After Mazar-e-Sharif, things happened fast. On November 11, 2001, the town of Herat fell to the Northern Alliance. Kabul followed on November 13, and Jalalabad on November 14. The last Taliban stronghold, Kandahar, fell on December 7.
In December the United Nations sponsored a conference in Bonn, Germany, to select an interim leader for liberated Afghanistan. Delegates to the conference chose Hamid Karzai, a Pashtun, who had fought against the Taliban in the south. Karzai, who had grown up in Afghanistan and served briefly in the pre-Taliban Afghan government, had reentered Afghanistan on a motorcycle from Pakistan as the bombing campaign began. With support from our forces, Karzai led the Pashtun troops who took Kandahar. He was inaugurated on December 22, 2001, as chairman of the new Interim Afghan Authority.
In a little over three months, working with the Northern Alliance and allies in the south, we had overthrown the Taliban and liberated 25 million people. We had begun to deny al Qaeda bases from which to plot and train for attacks against us. There were difficult days ahead, but at the end of 2001, we had accomplished much. And we had managed to do all we had done with the number of American troops in Afghanistan never exceeding four thousand.
As we had begun the planning for our military operations in Afghanistan, many worried that we were taking on too formidable a task. As the Soviets could testify, Afghanistan was known as the graveyard of empires for good reason. Any power that would prevail there had to t
ake into account not only the rugged, inhospitable terrain, but the fact that the Afghans were among the toughest, most ruthless fighters in the world. When we launched our efforts, however, it was with forces far superior to those the Soviets had deployed in the 1980s, and we enjoyed a tremendous technological advantage. We also had on our side the kind of creative thinking that freedom encourages. Using the CIA and our special operations forces to marry our technology with Afghan fighters brought about the Taliban’s downfall in a remarkably short time. And perhaps the most important distinction was that we were there to liberate, not to occupy; to free, not to oppress the Afghan people.
But, of course, that wasn’t the end of it, and as we find ourselves ten years later with nearly one hundred thousand American troops still fighting in Afghanistan, it’s important to recognize that in the war in which we are currently engaged, sure and swift victories are likely to be rare. To the extent that Desert Storm led us to expect quick triumphs, it taught us the wrong lesson.
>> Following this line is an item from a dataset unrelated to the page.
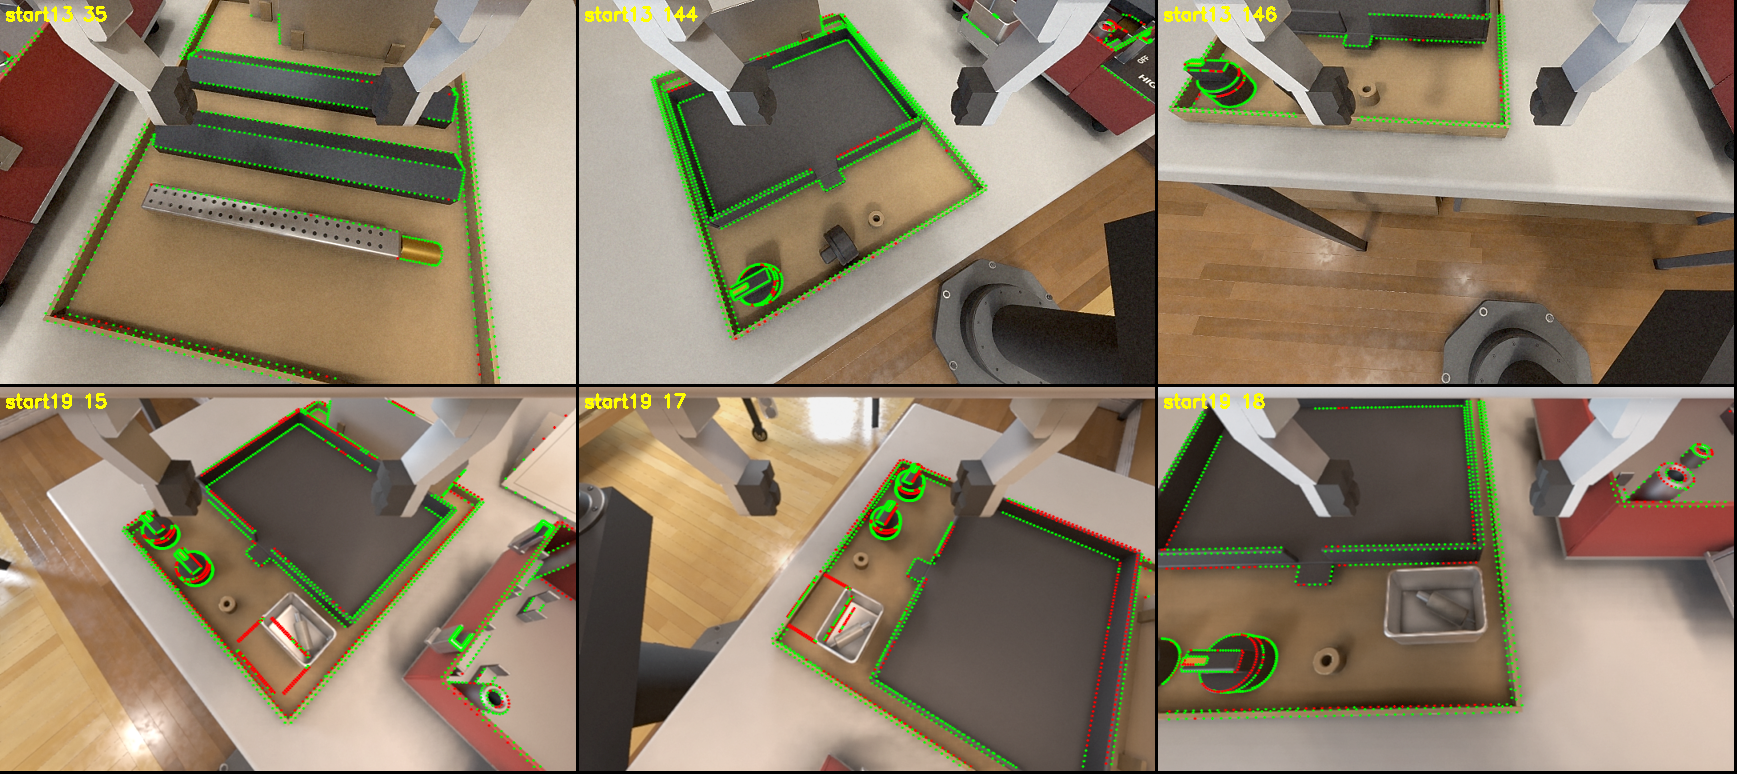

Now we are taking on an enemy scattered throughout many parts of the world and committed to launching mass casualty attacks from any base it can find. The key test in this war is not how long it takes us to complete any particular military operation. The crucial test is whether our policies, including our military operations, are effective at defending the nation from further attack. Critical to that effort is recognizing that our ultimate objective must be ensuring that the Afghan security forces are sufficiently trained and equipped to defend their own people and territory. Our mission will not be complete until the Afghan government and armed forces can, on their own, prevent their nation from once again becoming a safe haven for terrorists.